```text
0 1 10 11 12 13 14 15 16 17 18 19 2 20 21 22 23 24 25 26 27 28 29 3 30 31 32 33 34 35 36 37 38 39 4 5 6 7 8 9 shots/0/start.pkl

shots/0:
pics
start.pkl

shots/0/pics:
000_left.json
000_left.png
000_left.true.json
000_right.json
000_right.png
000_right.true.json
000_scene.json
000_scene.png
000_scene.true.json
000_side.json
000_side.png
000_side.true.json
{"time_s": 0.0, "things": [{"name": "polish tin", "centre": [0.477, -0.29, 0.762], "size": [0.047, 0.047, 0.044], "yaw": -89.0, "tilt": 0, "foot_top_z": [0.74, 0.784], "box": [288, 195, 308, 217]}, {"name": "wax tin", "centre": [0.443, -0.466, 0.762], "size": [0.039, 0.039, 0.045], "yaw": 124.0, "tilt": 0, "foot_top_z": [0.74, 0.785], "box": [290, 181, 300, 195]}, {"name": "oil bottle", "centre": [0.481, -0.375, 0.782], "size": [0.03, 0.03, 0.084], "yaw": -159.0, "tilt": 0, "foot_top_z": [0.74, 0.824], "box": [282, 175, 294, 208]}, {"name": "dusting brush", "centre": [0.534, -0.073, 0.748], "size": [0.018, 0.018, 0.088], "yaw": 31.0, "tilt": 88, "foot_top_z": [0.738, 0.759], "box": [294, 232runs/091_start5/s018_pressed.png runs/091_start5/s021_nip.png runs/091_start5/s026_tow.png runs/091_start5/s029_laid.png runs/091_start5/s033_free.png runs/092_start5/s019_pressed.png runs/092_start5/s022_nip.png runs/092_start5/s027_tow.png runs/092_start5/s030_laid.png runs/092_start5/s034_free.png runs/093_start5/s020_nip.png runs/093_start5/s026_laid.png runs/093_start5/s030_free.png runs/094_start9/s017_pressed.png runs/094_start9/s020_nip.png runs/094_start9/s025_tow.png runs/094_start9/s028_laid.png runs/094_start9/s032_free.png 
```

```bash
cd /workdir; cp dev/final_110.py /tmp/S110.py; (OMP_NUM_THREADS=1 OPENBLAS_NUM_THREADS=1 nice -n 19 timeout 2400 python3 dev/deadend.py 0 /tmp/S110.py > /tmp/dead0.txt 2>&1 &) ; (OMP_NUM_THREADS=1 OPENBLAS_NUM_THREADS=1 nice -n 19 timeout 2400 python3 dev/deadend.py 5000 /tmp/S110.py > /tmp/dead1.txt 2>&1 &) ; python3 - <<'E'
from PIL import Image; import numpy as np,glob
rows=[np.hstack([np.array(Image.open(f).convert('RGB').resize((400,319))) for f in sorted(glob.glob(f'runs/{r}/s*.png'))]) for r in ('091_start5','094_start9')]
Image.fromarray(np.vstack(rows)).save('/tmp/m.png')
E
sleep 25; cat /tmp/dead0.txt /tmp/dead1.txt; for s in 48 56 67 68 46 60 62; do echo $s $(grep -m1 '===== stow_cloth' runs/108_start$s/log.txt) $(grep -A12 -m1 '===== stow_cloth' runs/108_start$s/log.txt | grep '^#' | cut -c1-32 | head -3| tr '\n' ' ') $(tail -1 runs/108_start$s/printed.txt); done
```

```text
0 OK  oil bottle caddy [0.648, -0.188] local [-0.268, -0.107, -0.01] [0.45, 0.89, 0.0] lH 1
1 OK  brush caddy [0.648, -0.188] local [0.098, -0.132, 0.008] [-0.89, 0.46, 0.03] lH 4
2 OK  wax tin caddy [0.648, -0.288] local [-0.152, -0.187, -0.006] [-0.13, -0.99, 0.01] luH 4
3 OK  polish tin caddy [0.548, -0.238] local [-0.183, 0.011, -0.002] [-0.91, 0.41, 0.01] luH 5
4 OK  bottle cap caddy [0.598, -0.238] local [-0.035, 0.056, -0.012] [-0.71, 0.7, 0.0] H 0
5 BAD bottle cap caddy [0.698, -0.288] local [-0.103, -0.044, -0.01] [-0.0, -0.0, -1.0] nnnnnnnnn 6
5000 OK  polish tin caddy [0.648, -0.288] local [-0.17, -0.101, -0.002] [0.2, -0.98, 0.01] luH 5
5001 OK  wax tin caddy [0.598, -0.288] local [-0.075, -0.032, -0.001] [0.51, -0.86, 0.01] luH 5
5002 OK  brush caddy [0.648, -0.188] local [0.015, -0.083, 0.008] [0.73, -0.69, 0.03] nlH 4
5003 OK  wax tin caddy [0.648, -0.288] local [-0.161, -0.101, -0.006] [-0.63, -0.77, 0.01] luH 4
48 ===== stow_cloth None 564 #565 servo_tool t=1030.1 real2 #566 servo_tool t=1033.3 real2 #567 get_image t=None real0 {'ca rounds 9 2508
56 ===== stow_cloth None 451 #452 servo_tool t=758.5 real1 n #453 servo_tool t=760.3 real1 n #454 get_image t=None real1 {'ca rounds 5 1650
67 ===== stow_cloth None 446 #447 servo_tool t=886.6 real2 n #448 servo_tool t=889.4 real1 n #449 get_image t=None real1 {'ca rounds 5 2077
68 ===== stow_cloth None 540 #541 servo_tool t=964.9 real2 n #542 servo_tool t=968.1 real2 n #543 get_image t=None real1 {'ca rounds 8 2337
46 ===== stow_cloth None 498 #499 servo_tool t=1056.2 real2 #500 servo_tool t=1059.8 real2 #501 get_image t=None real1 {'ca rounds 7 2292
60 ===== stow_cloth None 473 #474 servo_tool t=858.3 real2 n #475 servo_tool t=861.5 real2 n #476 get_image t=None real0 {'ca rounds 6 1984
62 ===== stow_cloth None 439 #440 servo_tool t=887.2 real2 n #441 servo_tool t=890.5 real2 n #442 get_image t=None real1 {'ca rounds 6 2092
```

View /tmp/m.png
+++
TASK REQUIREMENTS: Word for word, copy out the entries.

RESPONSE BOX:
```text
0 1 10 11 12 13 14 15 16 17 18 19 2 20 21 22 23 24 25 26 27 28 29 3 30 31 32 33 34 35 36 37 38 39 4 5 6 7 8 9 shots/0/start.pkl

shots/0:
pics
start.pkl

shots/0/pics:
000_left.json
000_left.png
000_left.true.json
000_right.json
000_right.png
000_right.true.json
000_scene.json
000_scene.png
000_scene.true.json
000_side.json
000_side.png
000_side.true.json
{"time_s": 0.0, "things": [{"name": "polish tin", "centre": [0.477, -0.29, 0.762], "size": [0.047, 0.047, 0.044], "yaw": -89.0, "tilt": 0, "foot_top_z": [0.74, 0.784], "box": [288, 195, 308, 217]}, {"name": "wax tin", "centre": [0.443, -0.466, 0.762], "size": [0.039, 0.039, 0.045], "yaw": 124.0, "tilt": 0, "foot_top_z": [0.74, 0.785], "box": [290, 181, 300, 195]}, {"name": "oil bottle", "centre": [0.481, -0.375, 0.782], "size": [0.03, 0.03, 0.084], "yaw": -159.0, "tilt": 0, "foot_top_z": [0.74, 0.824], "box": [282, 175, 294, 208]}, {"name": "dusting brush", "centre": [0.534, -0.073, 0.748], "size": [0.018, 0.018, 0.088], "yaw": 31.0, "tilt": 88, "foot_top_z": [0.738, 0.759], "box": [294, 232runs/091_start5/s018_pressed.png runs/091_start5/s021_nip.png runs/091_start5/s026_tow.png runs/091_start5/s029_laid.png runs/091_start5/s033_free.png runs/092_start5/s019_pressed.png runs/092_start5/s022_nip.png runs/092_start5/s027_tow.png runs/092_start5/s030_laid.png runs/092_start5/s034_free.png runs/093_start5/s020_nip.png runs/093_start5/s026_laid.png runs/093_start5/s030_free.png runs/094_start9/s017_pressed.png runs/094_start9/s020_nip.png runs/094_start9/s025_tow.png runs/094_start9/s028_laid.png runs/094_start9/s032_free.png 
```

```bash
cd /workdir; cp dev/final_110.py /tmp/S110.py; (OMP_NUM_THREADS=1 OPENBLAS_NUM_THREADS=1 nice -n 19 timeout 2400 python3 dev/deadend.py 0 /tmp/S110.py > /tmp/dead0.txt 2>&1 &) ; (OMP_NUM_THREADS=1 OPENBLAS_NUM_THREADS=1 nice -n 19 timeout 2400 python3 dev/deadend.py 5000 /tmp/S110.py > /tmp/dead1.txt 2>&1 &) ; python3 - <<'E'
from PIL import Image; import numpy as np,glob
rows=[np.hstack([np.array(Image.open(f).convert('RGB').resize((400,319))) for f in sorted(glob.glob(f'runs/{r}/s*.png'))]) for r in ('091_start5','094_start9')]
Image.fromarray(np.vstack(rows)).save('/tmp/m.png')
E
sleep 25; cat /tmp/dead0.txt /tmp/dead1.txt; for s in 48 56 67 68 46 60 62; do echo $s $(grep -m1 '===== stow_cloth' runs/108_start$s/log.txt) $(grep -A12 -m1 '===== stow_cloth' runs/108_start$s/log.txt | grep '^#' | cut -c1-32 | head -3| tr '\n' ' ') $(tail -1 runs/108_start$s/printed.txt); done
```

```text
0 OK  oil bottle caddy [0.648, -0.188] local [-0.268, -0.107, -0.01] [0.45, 0.89, 0.0] lH 1
1 OK  brush caddy [0.648, -0.188] local [0.098, -0.132, 0.008] [-0.89, 0.46, 0.03] lH 4
2 OK  wax tin caddy [0.648, -0.288] local [-0.152, -0.187, -0.006] [-0.13, -0.99, 0.01] luH 4
3 OK  polish tin caddy [0.548, -0.238] local [-0.183, 0.011, -0.002] [-0.91, 0.41, 0.01] luH 5
4 OK  bottle cap caddy [0.598, -0.238] local [-0.035, 0.056, -0.012] [-0.71, 0.7, 0.0] H 0
5 BAD bottle cap caddy [0.698, -0.288] local [-0.103, -0.044, -0.01] [-0.0, -0.0, -1.0] nnnnnnnnn 6
5000 OK  polish tin caddy [0.648, -0.288] local [-0.17, -0.101, -0.002] [0.2, -0.98, 0.01] luH 5
5001 OK  wax tin caddy [0.598, -0.288] local [-0.075, -0.032, -0.001] [0.51, -0.86, 0.01] luH 5
5002 OK  brush caddy [0.648, -0.188] local [0.015, -0.083, 0.008] [0.73, -0.69, 0.03] nlH 4
5003 OK  wax tin caddy [0.648, -0.288] local [-0.161, -0.101, -0.006] [-0.63, -0.77, 0.01] luH 4
48 ===== stow_cloth None 564 #565 servo_tool t=1030.1 real2 #566 servo_tool t=1033.3 real2 #567 get_image t=None real0 {'ca rounds 9 2508
56 ===== stow_cloth None 451 #452 servo_tool t=758.5 real1 n #453 servo_tool t=760.3 real1 n #454 get_image t=None real1 {'ca rounds 5 1650
67 ===== stow_cloth None 446 #447 servo_tool t=886.6 real2 n #448 servo_tool t=889.4 real1 n #449 get_image t=None real1 {'ca rounds 5 2077
68 ===== stow_cloth None 540 #541 servo_tool t=964.9 real2 n #542 servo_tool t=968.1 real2 n #543 get_image t=None real1 {'ca rounds 8 2337
46 ===== stow_cloth None 498 #499 servo_tool t=1056.2 real2 #500 servo_tool t=1059.8 real2 #501 get_image t=None real1 {'ca rounds 7 2292
60 ===== stow_cloth None 473 #474 servo_tool t=858.3 real2 n #475 servo_tool t=861.5 real2 n #476 get_image t=None real0 {'ca rounds 6 1984
62 ===== stow_cloth None 439 #440 servo_tool t=887.2 real2 n #441 servo_tool t=890.5 real2 n #442 get_image t=None real1 {'ca rounds 6 2092
```

View /tmp/m.png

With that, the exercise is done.